Passando férias na Espanha, dividia o tempo entre caminhar pelos corredores de museus e igrejas e flanar pelas ruas para conhecer a arquitetura e ver as pessoas. Muitas crianças em nossos caminhos e algo nos chamava a atenção nelas. Salamanca, Madri, Bilbao, San Sebastian, Saragoza, Barcelona, Málaga… de repente, em Granada, antes que continuássemos a viagem pela Andaluzia, uma chispa nos fez perceber o que estávamos achando de estranho naquelas crianças espanholas que cruzavam nossos caminhos em todos os quadrantes do país: estavam vestidas como crianças! As meninas de vestidinho, laço na cabeça, sapatinho, rosto de menina; os meninos de calça-curta, cabelo idem, sapato preto. Estranho, não?
O episódio me veio à memória ao recém receber imagens de um conjunto de cinco crianças chinesas, tocando magistralmente violões do tamanho delas. Três meninos e duas meninas – todos vestidos como crianças. Tal como as crianças espanholas – ou quaisquer crianças européias. E diferente do país tropical, sensual. No domingo, lia no jornal da capital do país uma discussão sobre se menina deve usar salto-alto – ouvidos traumatologistas, opinaram que faz muito mal às articulações dos pés, das pernas, da bacia e da coluna, que ainda estão se formando. Mas as mães, certamente, hão de querer vê-las de salto, mulherzinhas, com os lábios carmins de batom e as unhas das mãos vermelhas como sangue – assim como vi domingo, na mesa ao lado do restaurante, e a menina deveria ter quatro anos no máximo.

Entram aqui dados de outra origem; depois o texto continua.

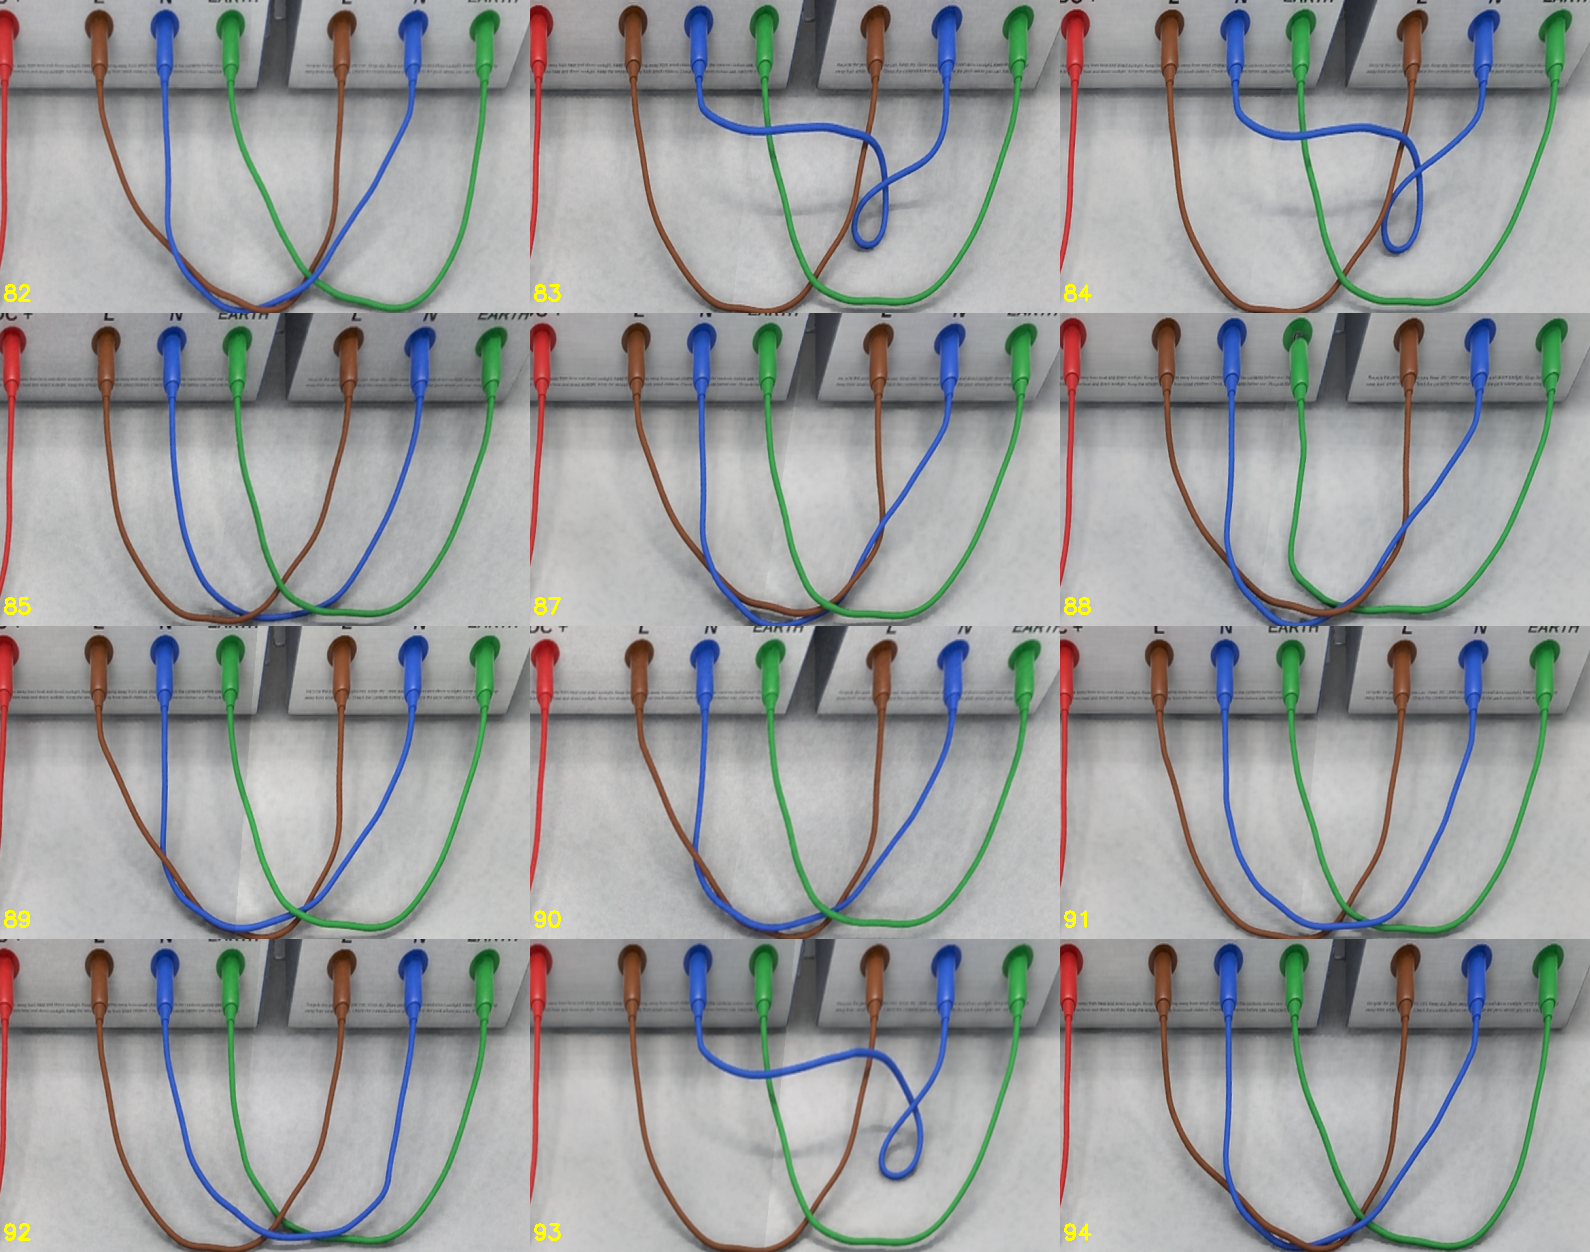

Sensualizam-se as crianças e lhes roubam a infância. Queixam-se depois de que filhos e filhas se iniciaram cedo demais na vida sexual e um milhão de garotinhas ficam grávidas por ano. E não é só isso. Quando chegarem aos 40 vão lamentar que não tiveram infância, e vão querer vestir-se de menininhas, de saia curta e cabelo longo e, quem sabe, brincar de boneca e de casinha. Como pais e mães caem fácil nos apelos consumistas! Mal a filha passou dos oito anos estão preparando o "book" com poses sensuais. Vejo nos jornais fotos de meninas mortas em episódios de violência e quantas eu vejo como se estivessem posando para uma revista masculina.
Será que o diabo da mãe gostaria de ser chacrete mas não conseguiu e agora se projeta na filha? Será que o pai quer ter o orgulho de ver a filha exposta de roupinha curta, como o pai que me procurou para abrir caminhos para a filhinha na tv?(e foi expulso da minha frente, é claro). Dá uma pena ver isso. Esse atalho para a vida adulta que perde a melhor parte da existência; deixa a infância sem memórias da infância. Um vácuo que depois é preenchido por comprimidos para dormir. Querem um breve contra isso? Leiam Casimiro de Abreu em "Meus Oito Anos".